Systemctl Start Postgres Issue 001

These notes are mostly for myself but they may be of some use to others. If you're on Arch Linux and have either done a fresh install or an update of Postgres you may be seeing this error on start:

FATAL:  could not create lock file "/run/postgresql/.s.PGSQL.5432.lock": No such file or directory

Navigate to /run and you'll notice that sure enough there is no postgresql folder.

You'll come across some folks saying the following: "just make the directory and chown it to user postgres". And they would be right (partially), make the directory chown it, and restart the postgres service and all will be peachy. But, restart your system and naturally the problem persists.

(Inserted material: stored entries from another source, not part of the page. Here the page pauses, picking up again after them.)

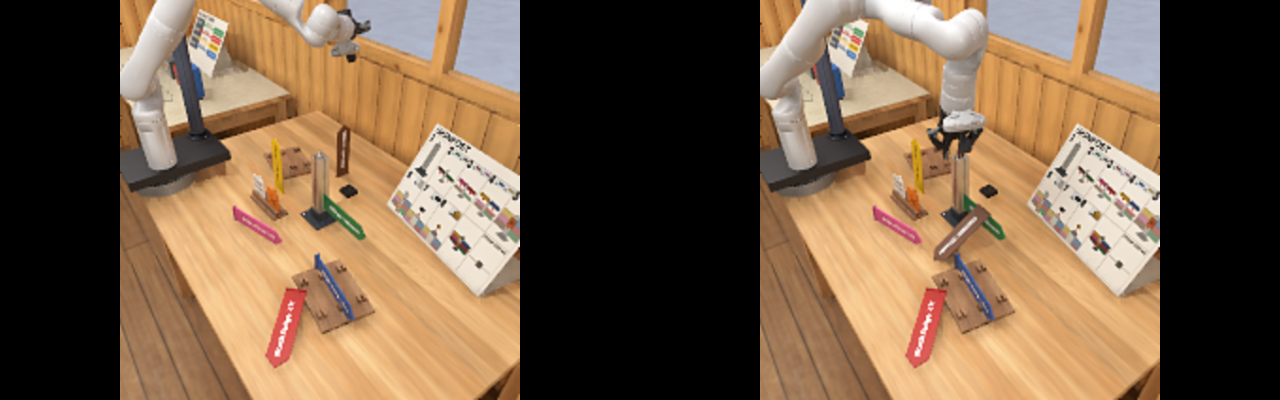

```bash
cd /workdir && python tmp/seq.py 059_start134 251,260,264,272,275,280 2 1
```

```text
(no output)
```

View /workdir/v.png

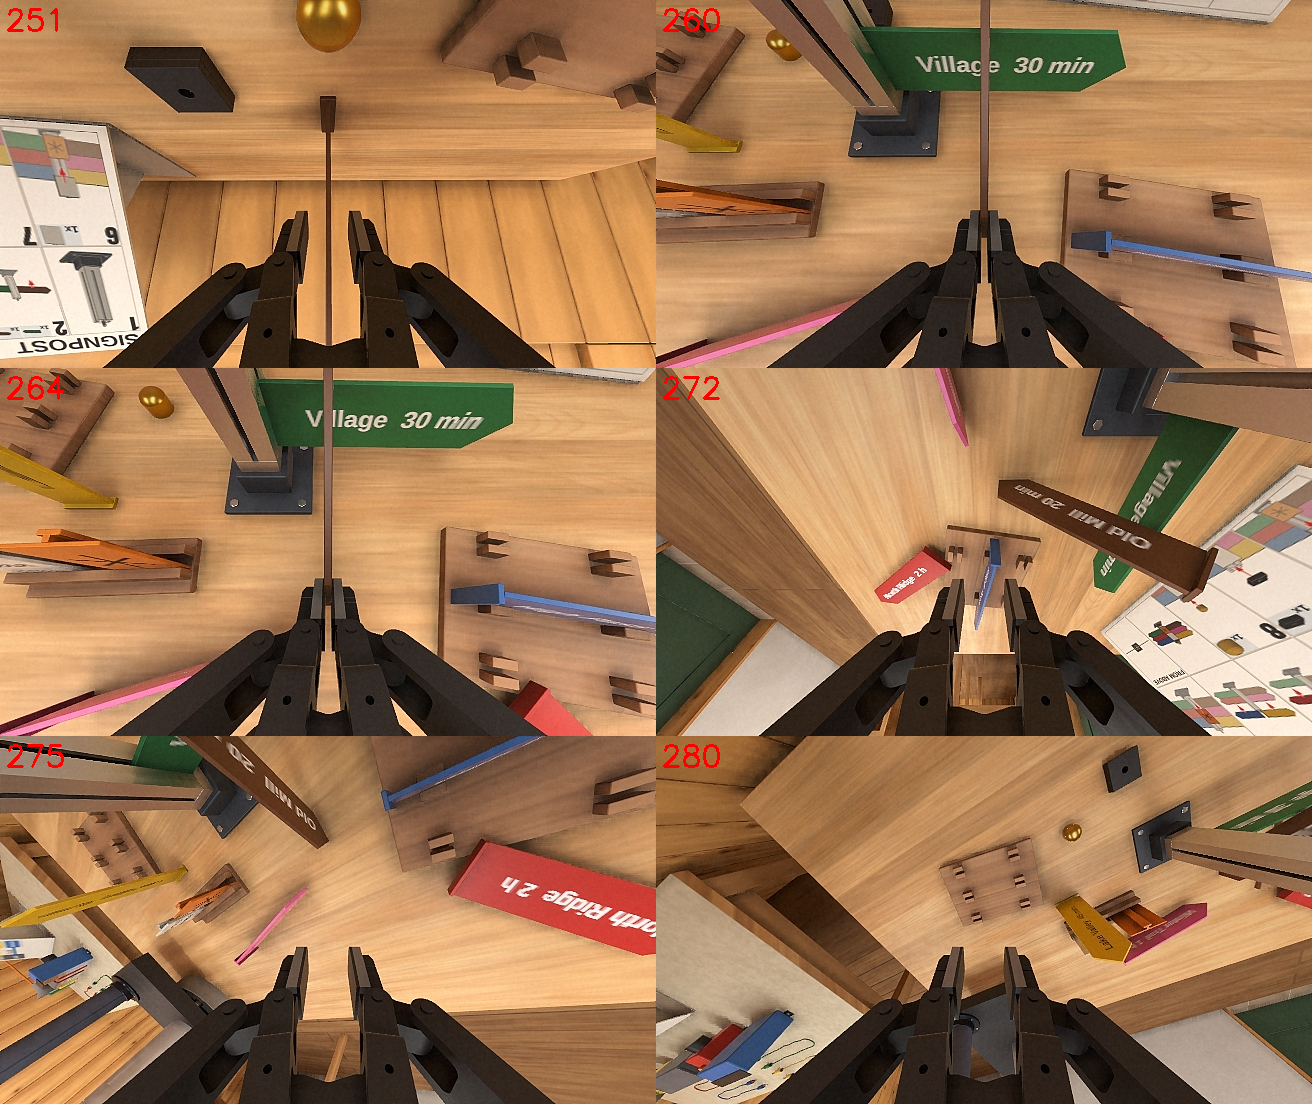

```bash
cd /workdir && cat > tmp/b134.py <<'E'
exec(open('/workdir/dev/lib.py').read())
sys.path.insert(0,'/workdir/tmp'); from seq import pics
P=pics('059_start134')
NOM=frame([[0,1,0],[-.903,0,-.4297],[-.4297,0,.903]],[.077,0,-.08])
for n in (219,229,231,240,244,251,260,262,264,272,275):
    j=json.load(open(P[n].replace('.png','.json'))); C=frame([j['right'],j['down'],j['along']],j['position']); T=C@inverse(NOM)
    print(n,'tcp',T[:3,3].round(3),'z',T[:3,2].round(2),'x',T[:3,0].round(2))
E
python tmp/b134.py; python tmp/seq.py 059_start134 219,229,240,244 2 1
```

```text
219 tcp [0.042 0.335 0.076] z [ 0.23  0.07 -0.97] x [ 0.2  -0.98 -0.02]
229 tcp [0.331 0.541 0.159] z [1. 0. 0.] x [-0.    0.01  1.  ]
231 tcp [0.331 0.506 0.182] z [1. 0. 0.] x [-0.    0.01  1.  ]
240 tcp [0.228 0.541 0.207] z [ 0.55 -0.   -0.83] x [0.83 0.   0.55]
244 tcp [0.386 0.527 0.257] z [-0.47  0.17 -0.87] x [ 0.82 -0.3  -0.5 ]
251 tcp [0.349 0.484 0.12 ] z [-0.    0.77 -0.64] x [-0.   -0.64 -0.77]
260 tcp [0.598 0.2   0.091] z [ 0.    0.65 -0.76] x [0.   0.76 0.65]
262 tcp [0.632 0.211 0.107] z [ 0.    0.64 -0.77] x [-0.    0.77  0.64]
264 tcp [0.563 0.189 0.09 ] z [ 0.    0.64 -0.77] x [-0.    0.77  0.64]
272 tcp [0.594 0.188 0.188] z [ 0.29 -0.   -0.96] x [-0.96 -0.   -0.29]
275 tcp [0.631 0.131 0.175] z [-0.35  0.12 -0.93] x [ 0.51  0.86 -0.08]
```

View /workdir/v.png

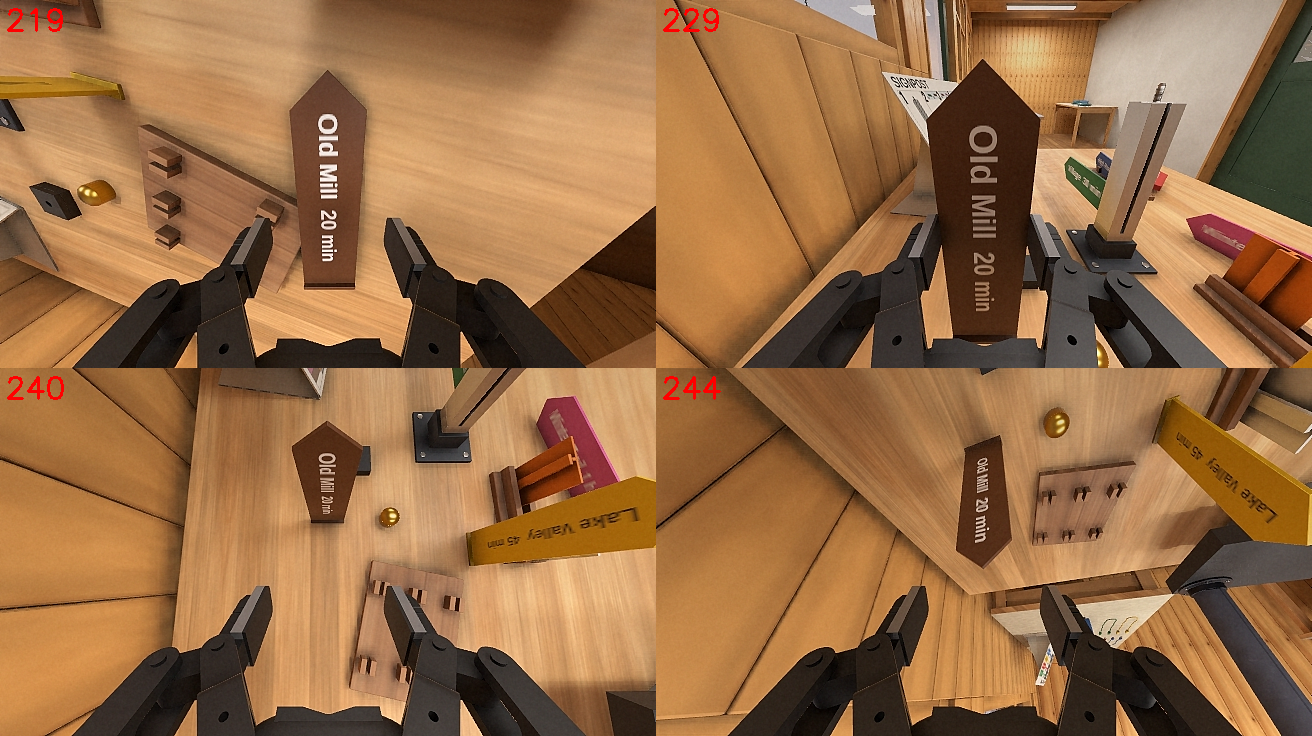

To fix the thing for good you'll want to edit your postgresql.service file, for most people that will be located at: /usr/lib/systemd/system/postgresql.service. It should look something like this:

[Unit]
Description=PostgreSQL database server
After=network.target

[Service]
Type=forking
TimeoutSec=120
User=postgres
Group=postgres

Environment=PGROOT=/var/lib/postgres

SyslogIdentifier=postgres
PIDFile=/var/lib/postgres/data/postmaster.pid

PermissionsStartOnly=true
ExecStartPre=-/usr/bin/mkdir -p /run/postgresql
ExecStartPre=/usr/bin/chown -R postgres:postgres /run/postgresql
ExecStartPre=/usr/bin/postgresql-check-db-dir ${PGROOT}/data
ExecStart=/usr/bin/pg_ctl -s -D ${PGROOT}/data start -w -t 120
ExecReload=/usr/bin/pg_ctl -s -D ${PGROOT}/data reload
ExecStop=/usr/bin/pg_ctl -s -D ${PGROOT}/data stop -m fast

# Due to PostgreSQL's use of shared memory, OOM killer is often overzealous in
# killing Postgres, so adjust it downward
OOMScoreAdjust=-200

# Additional security-related features
PrivateTmp=true
ProtectSystem=full
NoNewPrivileges=true

[Install]
WantedBy=multi-user.target

Notice these extra lines:

PermissionsStartOnly=true
ExecStartPre=-/usr/bin/mkdir -p /run/postgresql
ExecStartPre=/usr/bin/chown -R postgres:postgres /run/postgresql

And that's it. The PermissionsStartOnly in the sample above, tells systemd to run everything before ExecStart as root, which is needed in order to create the directory. The minus sign after the equal tells systemd to ignore errors coming from that command, expected when the directory already exists.